Although this study was performed in a simulated hypoxic in vitro environment, which is more suitable for MSC expansion and maintenance26, the conditions may differ from the in vivo microenvironment in the joint during early injury-healing phases where inflammation is greatly elevated. The MSCs respond and transform to culture environment e.g. oxygen pressure, medium conditions and culture set-up, where in vitro cells are grown two-dimensionally, thus significantly differ from in vivo conditions in the bone marrow niche38. Explanted MSCs in vitro, spontaneously alter both secretomic profile as well as phenotypical appearance depending on seeding- density43 and to acquire more robust support for our hypothesis, having a more realistic and physiological model would be of interest. To mimic clinical treatment with TA, treating MSCs with TA for longer time or using an animal model could be performed as a next step.

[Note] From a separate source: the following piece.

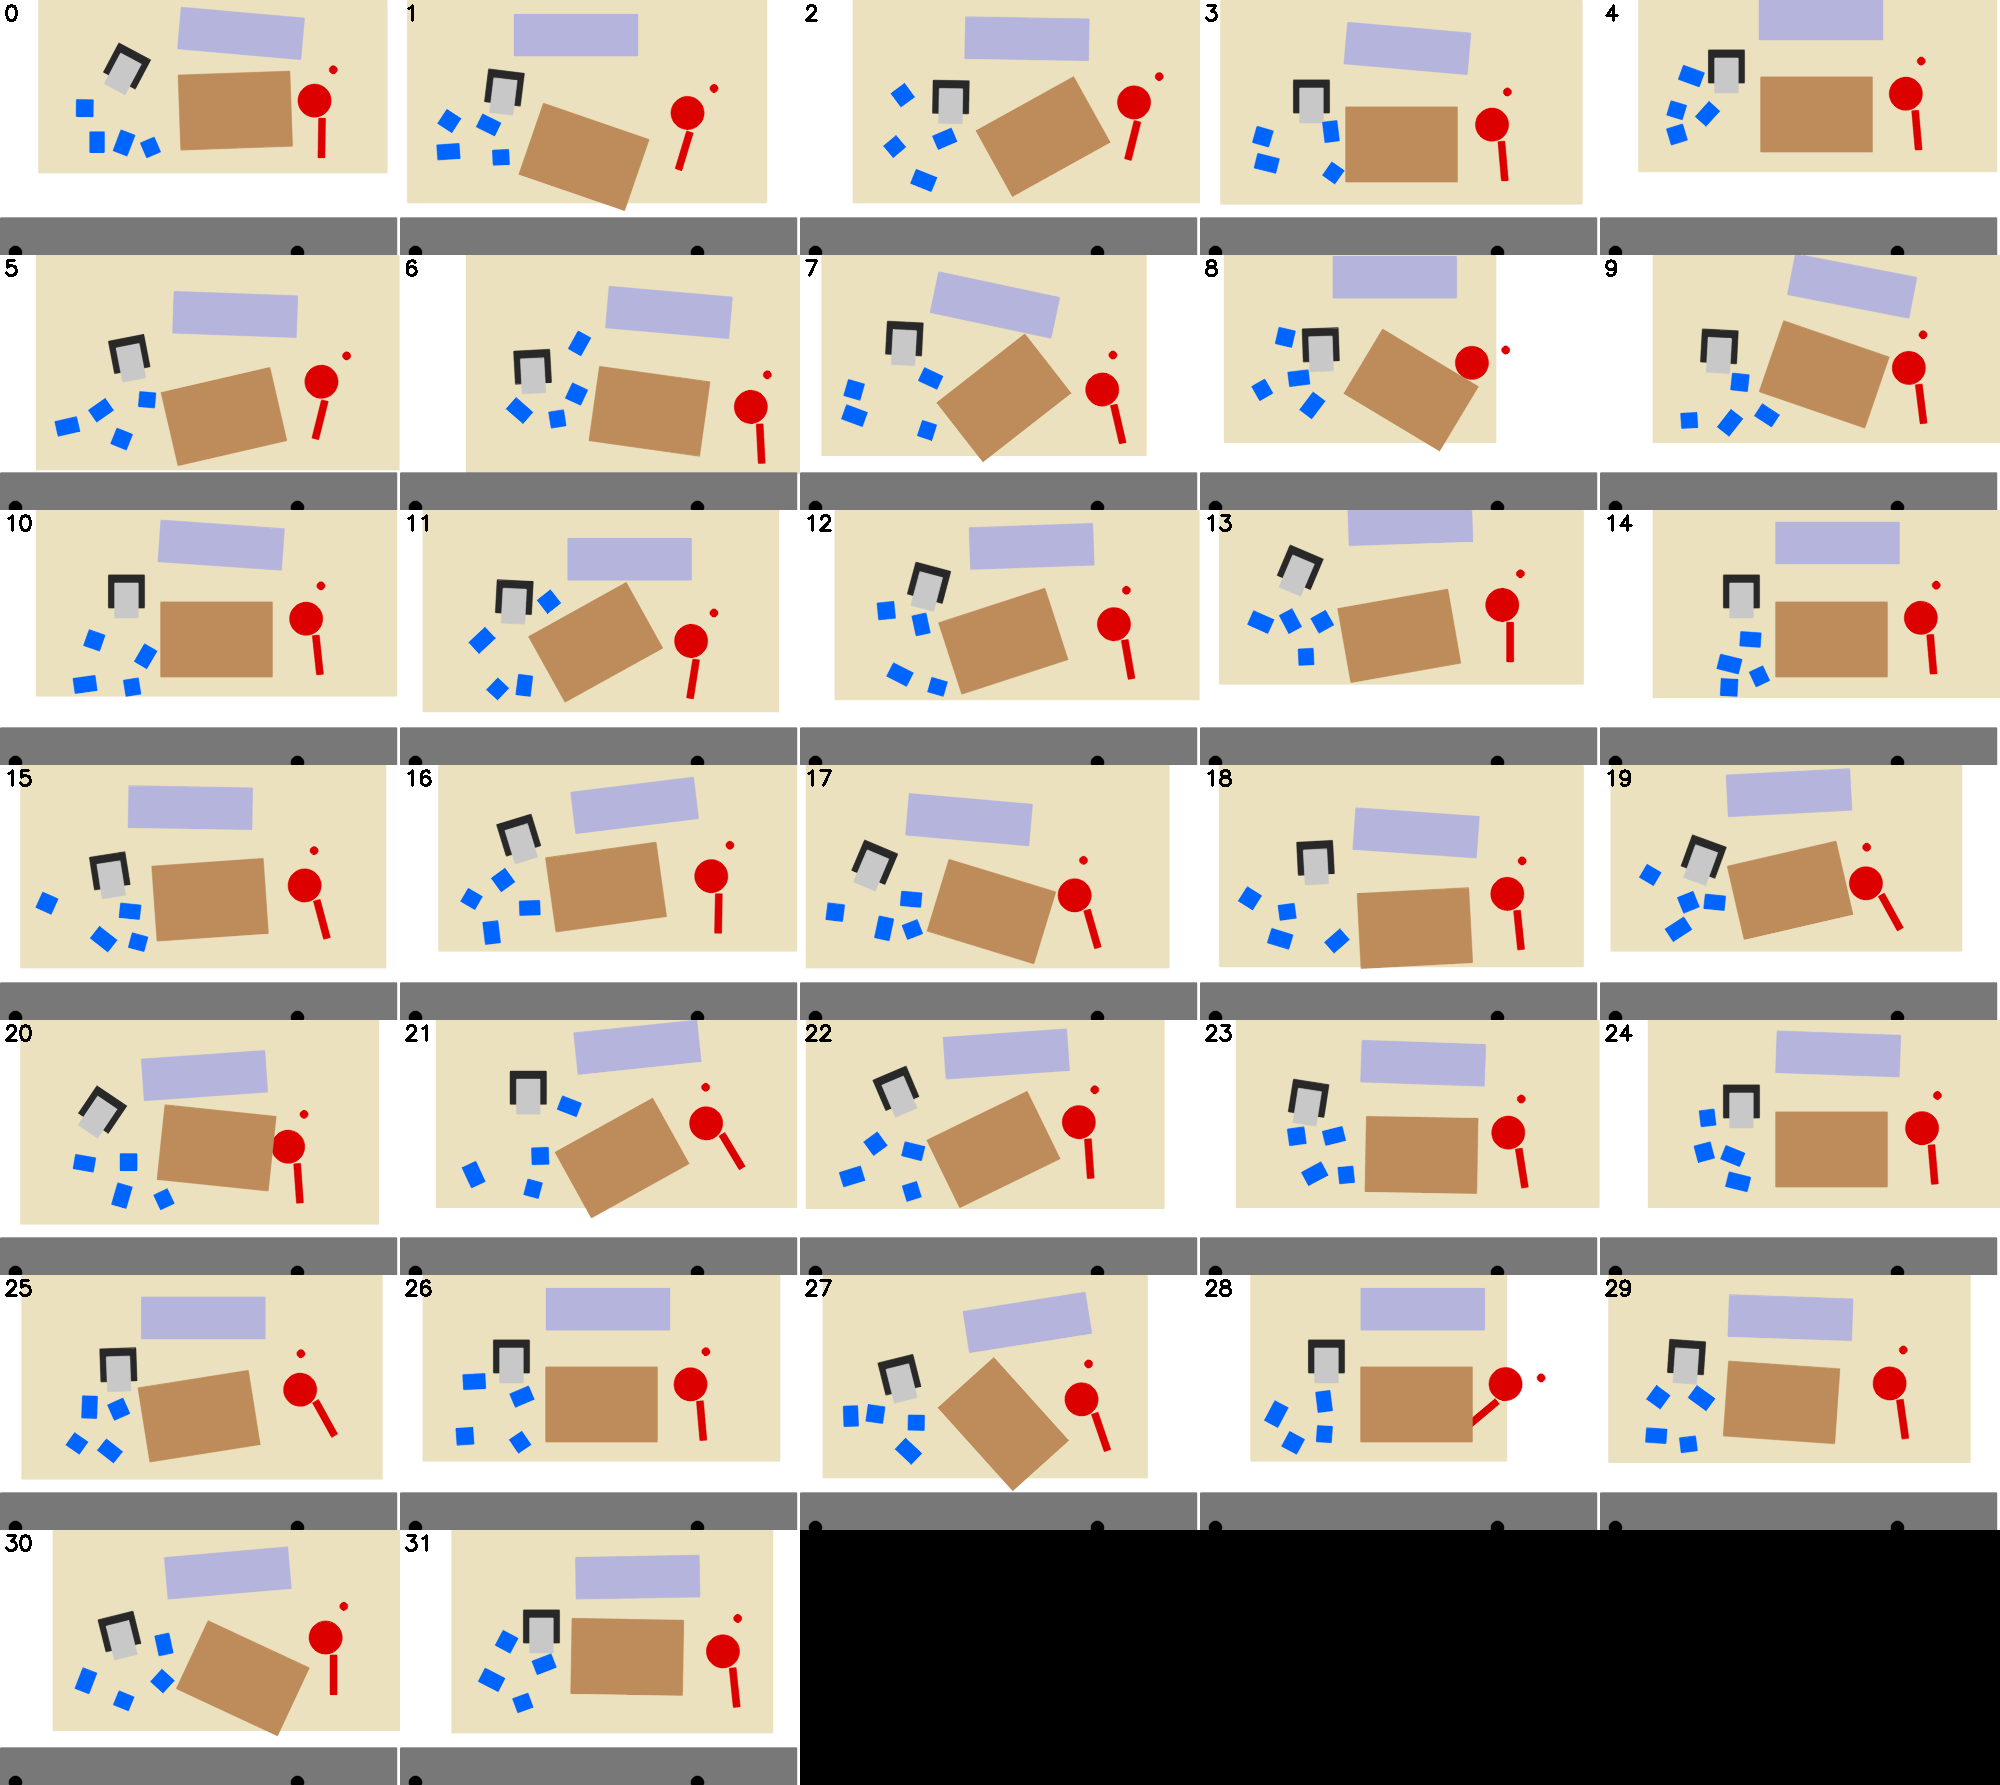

In addition, the functional consequences of many dramatically altered inflammatory response genes have not been investigated. The protein expression and corresponding signaling pathway should be further explored in the future.

In summary, our data show that TA, already at low dose and short time exposure, has a potentially devastating effect on regeneration and healing, disturbing the immunological environment.

Altogether, our findings call for the extra consideration of the healing properties when aiming at relieving pain and restoring function in the synovial joint, securing our primary obligation; to never harm the patient.